Current Projects
Characterizing Emerging Large Loads with LLM-Driven Models
Power Systems Engineering Research Center (PSERC), Award Number T-77
PI, with Co-PI Chee-Wooi Ten (Michigan Tech) and Co-PI Lang Tong (Cornell)
Awarded Amount: $185,000
Project Period: August 1, 2026 - July 31, 2028
Managing large electrical loads, such as data centers, industrial campuses, and high-performance computing facilities, is becoming a critical challenge for modern power systems, with direct implications for grid reliability, market operations, and renewable integration.

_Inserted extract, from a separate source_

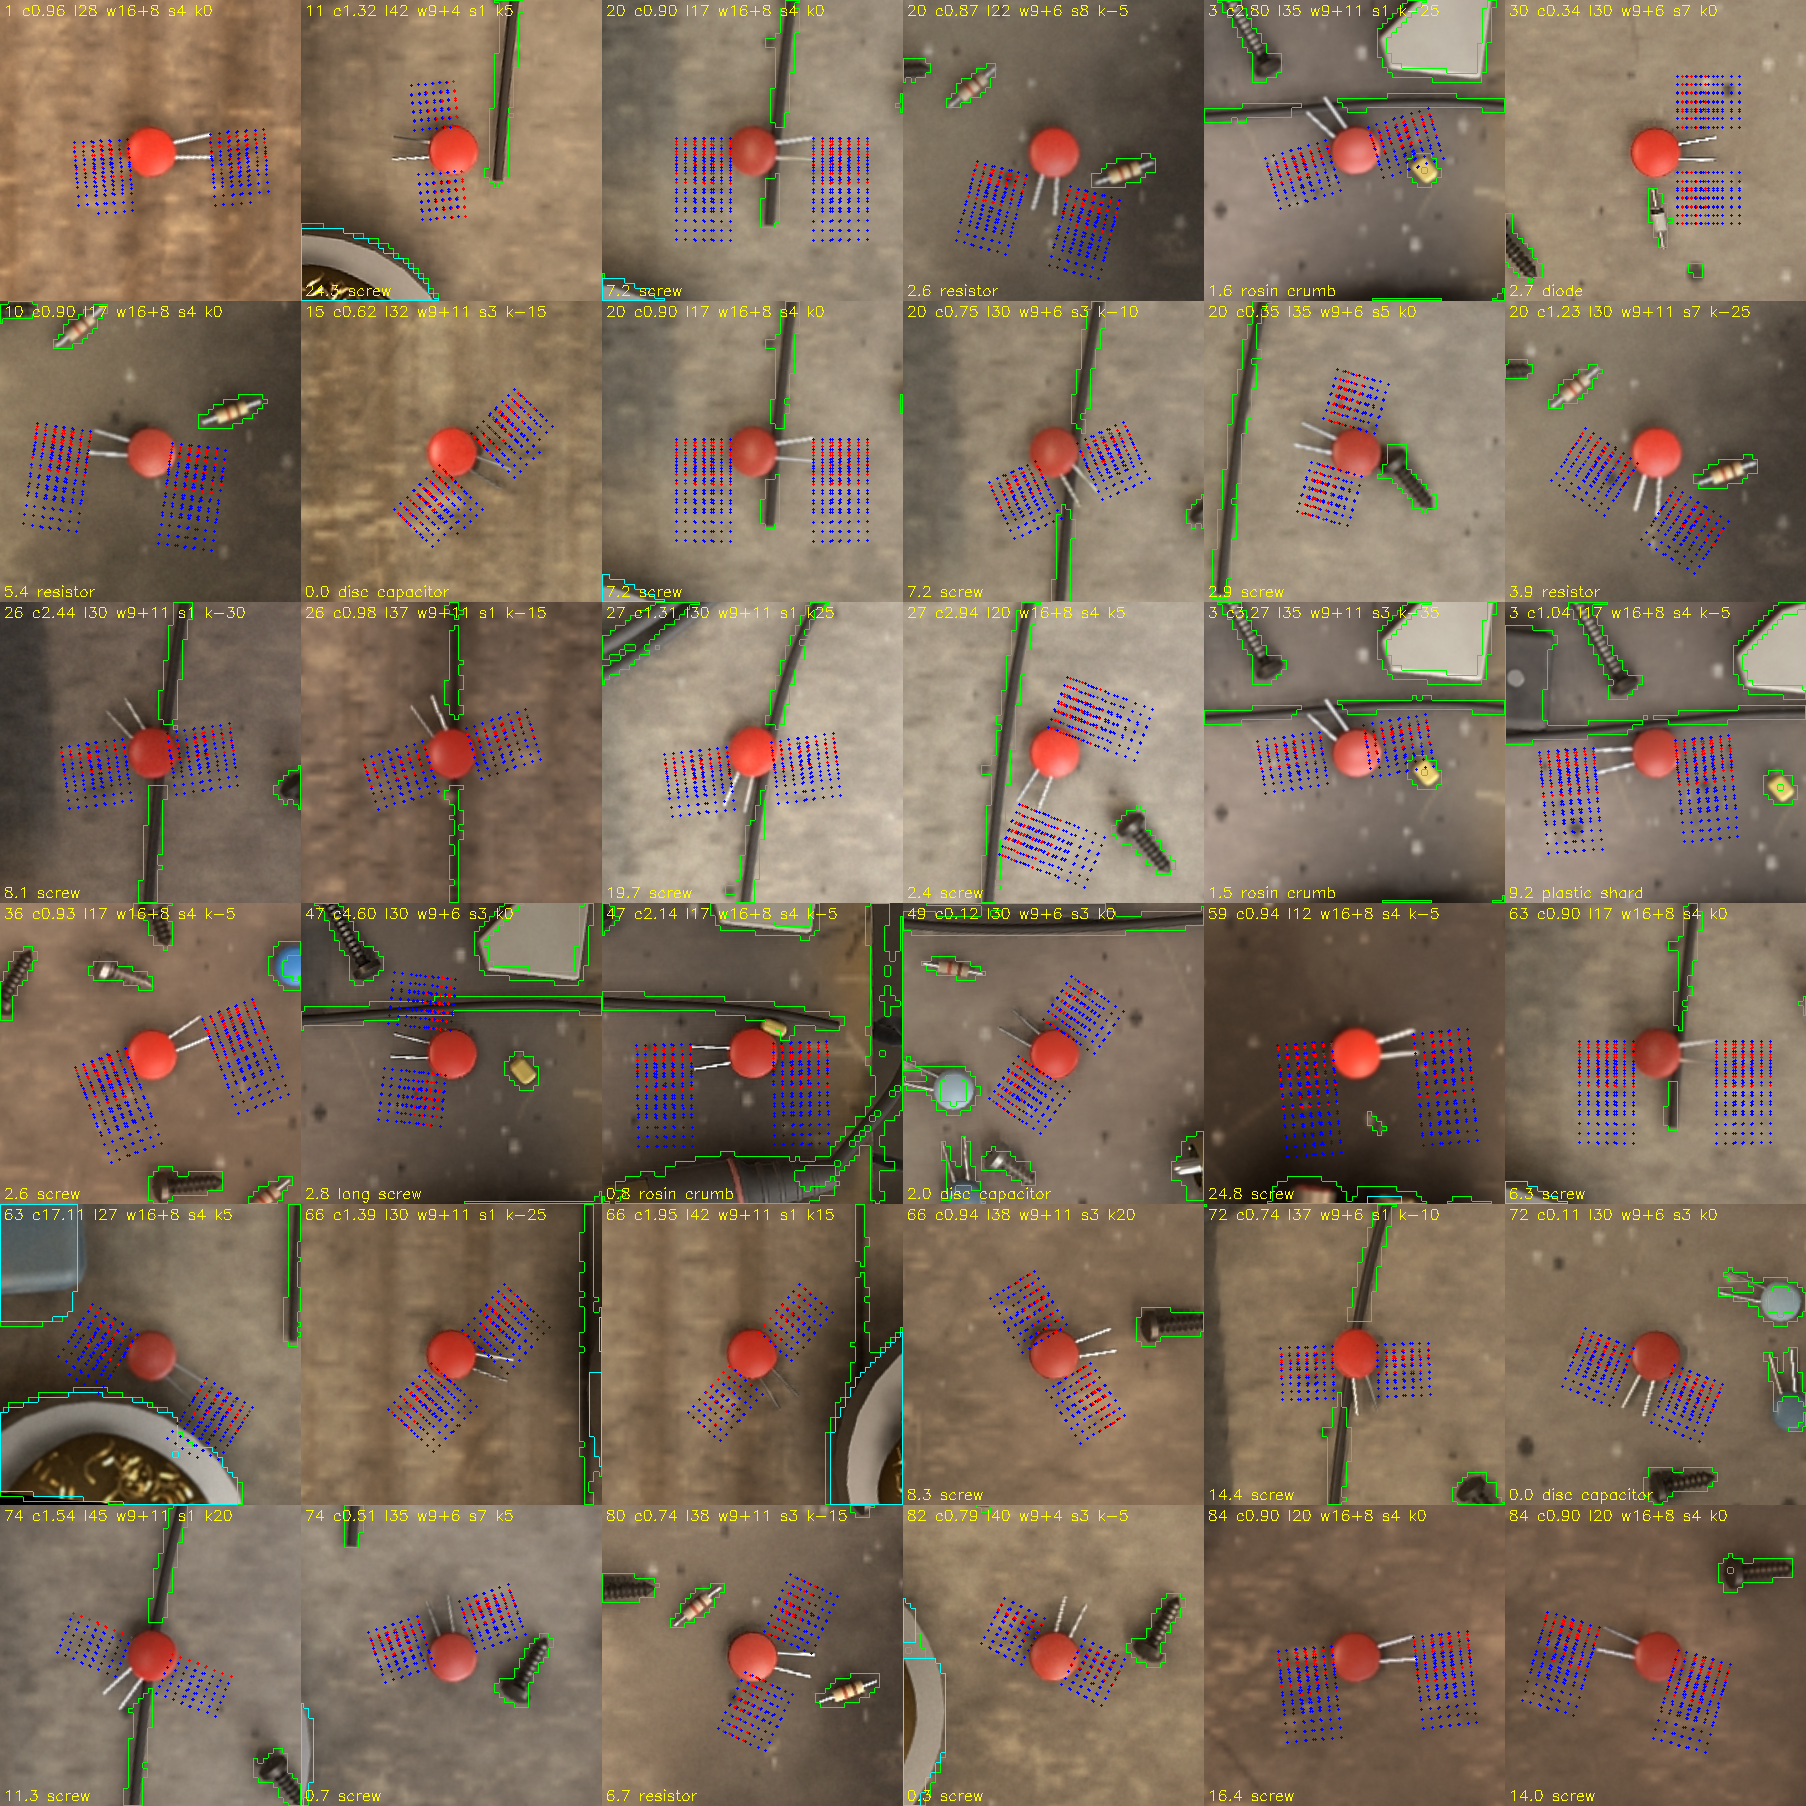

These tens-to-hundreds-of-megawatt facilities exhibit highly dynamic, non-stationary demand patterns driven by computing workloads, cooling cycles, and operational policies. However, confidentiality, security concerns, and the absence of standardized data-sharing limit access to detailed measurements. To address this challenge, we will create a statistically and operationally realistic synthetic dataset to complement the limited real data available. Building on this foundation, the project will develop Large Language Model (LLM)-driven large load classification, disaggregation, and anomaly detection tools that work seamlessly with ISO, utility, and vendor analytics platforms. These capabilities will enable more accurate facility characterization, behind-the-meter analysis, and reliability assessment, preparing the T&D system for the next generation of high-impact loads.